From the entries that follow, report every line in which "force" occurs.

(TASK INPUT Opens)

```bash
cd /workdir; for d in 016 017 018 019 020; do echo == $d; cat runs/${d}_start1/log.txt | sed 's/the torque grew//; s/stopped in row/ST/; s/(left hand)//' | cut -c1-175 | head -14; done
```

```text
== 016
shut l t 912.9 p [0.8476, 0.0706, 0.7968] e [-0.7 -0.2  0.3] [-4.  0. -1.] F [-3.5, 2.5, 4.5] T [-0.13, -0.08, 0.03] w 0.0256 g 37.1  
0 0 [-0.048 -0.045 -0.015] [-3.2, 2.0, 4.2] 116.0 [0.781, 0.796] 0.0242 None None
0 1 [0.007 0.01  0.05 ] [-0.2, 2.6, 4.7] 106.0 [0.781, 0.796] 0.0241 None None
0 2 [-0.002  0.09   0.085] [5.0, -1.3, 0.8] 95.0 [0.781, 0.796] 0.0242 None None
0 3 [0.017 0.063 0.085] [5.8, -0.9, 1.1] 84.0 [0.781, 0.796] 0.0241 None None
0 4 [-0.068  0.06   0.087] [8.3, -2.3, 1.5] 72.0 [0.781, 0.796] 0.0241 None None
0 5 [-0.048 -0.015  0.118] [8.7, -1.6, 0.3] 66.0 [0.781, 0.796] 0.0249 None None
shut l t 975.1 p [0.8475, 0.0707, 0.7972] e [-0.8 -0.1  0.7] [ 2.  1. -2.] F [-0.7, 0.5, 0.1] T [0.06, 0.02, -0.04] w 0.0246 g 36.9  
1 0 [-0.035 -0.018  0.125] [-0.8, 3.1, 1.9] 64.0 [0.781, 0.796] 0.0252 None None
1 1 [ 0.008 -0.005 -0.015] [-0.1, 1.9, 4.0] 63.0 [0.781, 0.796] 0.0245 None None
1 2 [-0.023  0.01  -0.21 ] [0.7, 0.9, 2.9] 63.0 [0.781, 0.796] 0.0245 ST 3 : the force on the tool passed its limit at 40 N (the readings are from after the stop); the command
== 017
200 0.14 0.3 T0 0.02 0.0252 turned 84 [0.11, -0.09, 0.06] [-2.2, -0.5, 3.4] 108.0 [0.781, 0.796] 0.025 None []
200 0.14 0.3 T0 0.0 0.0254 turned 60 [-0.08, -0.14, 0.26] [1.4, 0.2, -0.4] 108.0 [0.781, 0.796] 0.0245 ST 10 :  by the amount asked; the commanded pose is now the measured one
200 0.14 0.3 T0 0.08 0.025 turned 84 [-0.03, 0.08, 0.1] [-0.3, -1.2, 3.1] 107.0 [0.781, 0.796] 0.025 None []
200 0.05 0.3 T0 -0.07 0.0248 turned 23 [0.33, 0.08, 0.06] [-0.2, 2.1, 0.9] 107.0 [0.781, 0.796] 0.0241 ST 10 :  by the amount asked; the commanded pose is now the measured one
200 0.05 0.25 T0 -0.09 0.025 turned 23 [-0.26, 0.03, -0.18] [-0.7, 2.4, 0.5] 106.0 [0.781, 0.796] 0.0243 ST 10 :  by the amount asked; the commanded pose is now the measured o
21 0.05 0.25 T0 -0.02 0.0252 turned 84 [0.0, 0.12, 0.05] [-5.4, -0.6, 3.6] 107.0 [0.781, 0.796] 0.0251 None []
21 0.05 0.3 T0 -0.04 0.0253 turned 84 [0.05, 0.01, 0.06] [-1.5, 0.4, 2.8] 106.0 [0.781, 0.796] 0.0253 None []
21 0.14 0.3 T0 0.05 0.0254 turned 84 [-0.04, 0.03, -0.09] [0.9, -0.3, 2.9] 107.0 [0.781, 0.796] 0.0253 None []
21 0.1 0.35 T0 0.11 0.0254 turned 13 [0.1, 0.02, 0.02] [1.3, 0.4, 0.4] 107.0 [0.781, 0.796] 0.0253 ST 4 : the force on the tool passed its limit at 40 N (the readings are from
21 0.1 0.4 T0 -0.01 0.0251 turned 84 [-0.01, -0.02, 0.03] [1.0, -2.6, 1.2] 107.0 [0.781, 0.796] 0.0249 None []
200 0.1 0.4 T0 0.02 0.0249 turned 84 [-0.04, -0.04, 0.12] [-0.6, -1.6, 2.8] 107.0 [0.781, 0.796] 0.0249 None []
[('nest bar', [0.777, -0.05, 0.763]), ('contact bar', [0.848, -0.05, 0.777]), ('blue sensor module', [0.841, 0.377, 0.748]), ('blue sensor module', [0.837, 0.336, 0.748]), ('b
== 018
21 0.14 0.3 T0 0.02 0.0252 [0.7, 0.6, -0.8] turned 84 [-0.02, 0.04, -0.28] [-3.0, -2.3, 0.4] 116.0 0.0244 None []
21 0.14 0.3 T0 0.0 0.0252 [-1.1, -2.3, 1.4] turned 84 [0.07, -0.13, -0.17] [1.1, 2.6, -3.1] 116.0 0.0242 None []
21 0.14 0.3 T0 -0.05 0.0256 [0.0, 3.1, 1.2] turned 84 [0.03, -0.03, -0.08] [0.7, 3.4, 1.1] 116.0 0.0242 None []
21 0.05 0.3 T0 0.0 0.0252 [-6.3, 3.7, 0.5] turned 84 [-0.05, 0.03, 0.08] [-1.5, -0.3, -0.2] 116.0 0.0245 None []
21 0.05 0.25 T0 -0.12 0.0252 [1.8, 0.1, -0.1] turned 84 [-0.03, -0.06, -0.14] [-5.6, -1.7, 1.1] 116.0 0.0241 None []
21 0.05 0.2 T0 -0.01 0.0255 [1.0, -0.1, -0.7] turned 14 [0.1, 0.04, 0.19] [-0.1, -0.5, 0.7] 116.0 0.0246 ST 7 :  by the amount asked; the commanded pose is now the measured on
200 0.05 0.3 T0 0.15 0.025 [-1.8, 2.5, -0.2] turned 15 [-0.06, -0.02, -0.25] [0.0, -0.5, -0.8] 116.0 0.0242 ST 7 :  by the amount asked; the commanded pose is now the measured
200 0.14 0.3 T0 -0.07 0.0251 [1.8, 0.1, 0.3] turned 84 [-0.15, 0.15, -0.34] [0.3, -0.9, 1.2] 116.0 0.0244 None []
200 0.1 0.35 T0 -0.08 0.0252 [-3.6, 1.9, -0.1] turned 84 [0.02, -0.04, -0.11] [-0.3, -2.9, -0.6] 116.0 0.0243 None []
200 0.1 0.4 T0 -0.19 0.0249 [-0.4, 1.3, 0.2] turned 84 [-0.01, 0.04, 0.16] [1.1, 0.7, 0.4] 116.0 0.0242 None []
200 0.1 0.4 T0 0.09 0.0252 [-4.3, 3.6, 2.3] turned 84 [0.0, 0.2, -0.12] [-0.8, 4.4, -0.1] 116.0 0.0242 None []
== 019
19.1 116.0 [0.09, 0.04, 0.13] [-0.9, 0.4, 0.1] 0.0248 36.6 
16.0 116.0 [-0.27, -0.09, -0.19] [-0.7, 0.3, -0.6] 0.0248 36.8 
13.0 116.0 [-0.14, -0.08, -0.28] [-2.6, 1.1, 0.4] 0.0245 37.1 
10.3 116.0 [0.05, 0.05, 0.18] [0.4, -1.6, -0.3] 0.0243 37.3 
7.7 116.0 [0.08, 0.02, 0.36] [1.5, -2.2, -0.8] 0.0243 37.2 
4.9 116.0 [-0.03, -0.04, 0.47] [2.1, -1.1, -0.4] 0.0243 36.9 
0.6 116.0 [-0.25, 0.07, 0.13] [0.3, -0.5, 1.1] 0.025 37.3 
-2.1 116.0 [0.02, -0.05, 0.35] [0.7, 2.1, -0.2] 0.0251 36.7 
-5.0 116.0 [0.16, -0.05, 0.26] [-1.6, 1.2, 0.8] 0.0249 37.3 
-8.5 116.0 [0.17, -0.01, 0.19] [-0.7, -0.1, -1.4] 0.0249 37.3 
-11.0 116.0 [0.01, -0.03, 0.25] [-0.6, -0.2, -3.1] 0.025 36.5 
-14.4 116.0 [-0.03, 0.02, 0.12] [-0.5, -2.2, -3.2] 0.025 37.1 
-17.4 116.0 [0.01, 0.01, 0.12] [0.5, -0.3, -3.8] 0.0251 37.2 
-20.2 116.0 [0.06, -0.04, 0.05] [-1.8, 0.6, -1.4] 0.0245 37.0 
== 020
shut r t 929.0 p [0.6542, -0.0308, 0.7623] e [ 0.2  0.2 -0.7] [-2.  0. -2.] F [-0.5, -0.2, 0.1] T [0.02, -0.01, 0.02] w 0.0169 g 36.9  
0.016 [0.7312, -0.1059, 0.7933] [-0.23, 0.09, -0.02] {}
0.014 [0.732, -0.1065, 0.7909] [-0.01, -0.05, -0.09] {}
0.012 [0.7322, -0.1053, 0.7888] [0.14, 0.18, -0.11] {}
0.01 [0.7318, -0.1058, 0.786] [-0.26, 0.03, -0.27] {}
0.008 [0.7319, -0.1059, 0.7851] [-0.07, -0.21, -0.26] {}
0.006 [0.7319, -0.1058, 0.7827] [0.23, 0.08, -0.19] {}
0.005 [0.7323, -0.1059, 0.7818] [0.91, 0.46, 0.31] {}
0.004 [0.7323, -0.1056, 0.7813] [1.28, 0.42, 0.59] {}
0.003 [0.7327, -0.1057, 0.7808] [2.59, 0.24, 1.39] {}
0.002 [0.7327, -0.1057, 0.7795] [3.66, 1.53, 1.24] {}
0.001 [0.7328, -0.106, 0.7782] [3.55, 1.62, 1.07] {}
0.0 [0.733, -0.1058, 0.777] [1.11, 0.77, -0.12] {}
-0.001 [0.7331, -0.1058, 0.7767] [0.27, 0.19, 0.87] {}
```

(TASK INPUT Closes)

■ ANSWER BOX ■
1 2 [-0.023  0.01  -0.21 ] [0.7, 0.9, 2.9] 63.0 [0.781, 0.796] 0.0245 ST 3 : the force on the tool passed its limit at 40 N (the readings are from after the stop); the command
21 0.1 0.35 T0 0.11 0.0254 turned 13 [0.1, 0.02, 0.02] [1.3, 0.4, 0.4] 107.0 [0.781, 0.796] 0.0253 ST 4 : the force on the tool passed its limit at 40 N (the readings are from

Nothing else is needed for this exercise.